今、日本中どこにいても災害を避けることはできないかもしれない

災害に見舞われ、試合もたびたび中止に追い込まれる時代。だからこそ、三浦監督はサッカーで感動を届けたいと切に思っている。

 週末の大事な練習試合が東海地域の台風予報により中止になってしまった。中断期間の大事な試合であったが、ある意味仕方がない判断であった。同日、関東大学リーグやJリーグも中止を判断。試合は延期された。
 
 僕たちは急遽、練習に変更し、荒れるはずの天候が思ったよりも崩れることなく、しっかりした練習ができた。

 それにしても災害は心を痛める。

 僕が監督としてお世話になった北九州の旦過市場では、4月に火災があって営業ができなくなり、6月に顔を出していた時には落ち着いた様子であったのに、つい先日違う原因で2度目の火災が起きてしまった。

 旦過市場とはギラヴァンツ北九州の監督時代によく通った場所でもあり、ほとんど夕飯は旦過市場で摂っていた。そんな縁深い場所の火災。心配であり、心が痛んだ。

 詳しいことは分からず、テレビのニュースでしか知ることの出来ない情報であるため想像するだけで心配になる。もちろん現地とのギャップがあるからだ。

 2017、18年と2シーズン指揮を執った鹿児島では、やはり少し前に桜島の噴火のニュースがあった。

 もちろん住んでいる時も噴火はあったが、大きく生活に影響があったことはない。逆に火山灰が降ってくるのは当たり前で日常でもあった。しかしテレビに流れる危険レベル5と出れば心配になり、お世話になった行きつけのお店に連絡をしてみると「何かあった?」のような返信。少しホッとしたが、良い時間を過ごした場所の災害に何も出来ず、連絡をして少し安心することしか出来ない……。

 去年、行った弘前(青森)も大雨の影響による水害に見舞われた。サッカースクールで数多くの人と知り合い「今年も来て下さいねー」と声を掛けてくれた弘前の人たち。

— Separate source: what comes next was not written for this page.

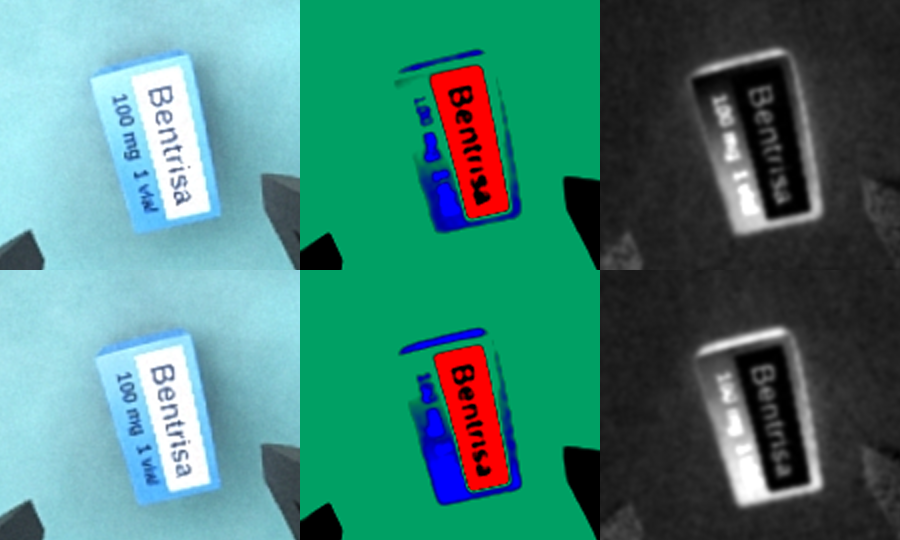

 連絡を取り合った人は「大丈夫ですよ!」と言っていたが、報道されていない地域ではやはり大きな影響があったようだ。ラインメール青森というJFLのクラブもあるだけに心配ではある。

 サッカーを通して日本中、いろんな所へ行った。

 阪神大震災に見舞われた神戸は、現役最後のクラブとして生活させてもらったが(※2002~03年にプレー)、大きな災害をたくさんの人の努力によって乗り越え、その苦労を僕らに感じさせないほどの復興を果たしていた。

 そして今ではヴィッセル神戸が誰もが愛するクラブに成長している。

 また、お世話になったJヴィレッジは東日本大震災の影響を色濃く受けることになったが、見事な復活を遂げている。

 復興のシンボルとしてJFLからJ3に昇格を果たしたいわきFCが、昇格初年度に首位を走り、J2へ向けて大躍進している。大きな震災を乗り越えて、地元の人々に勇気を与えてくれている。

 今、日本中、どこにいても災害を避けることはできないかもしれない。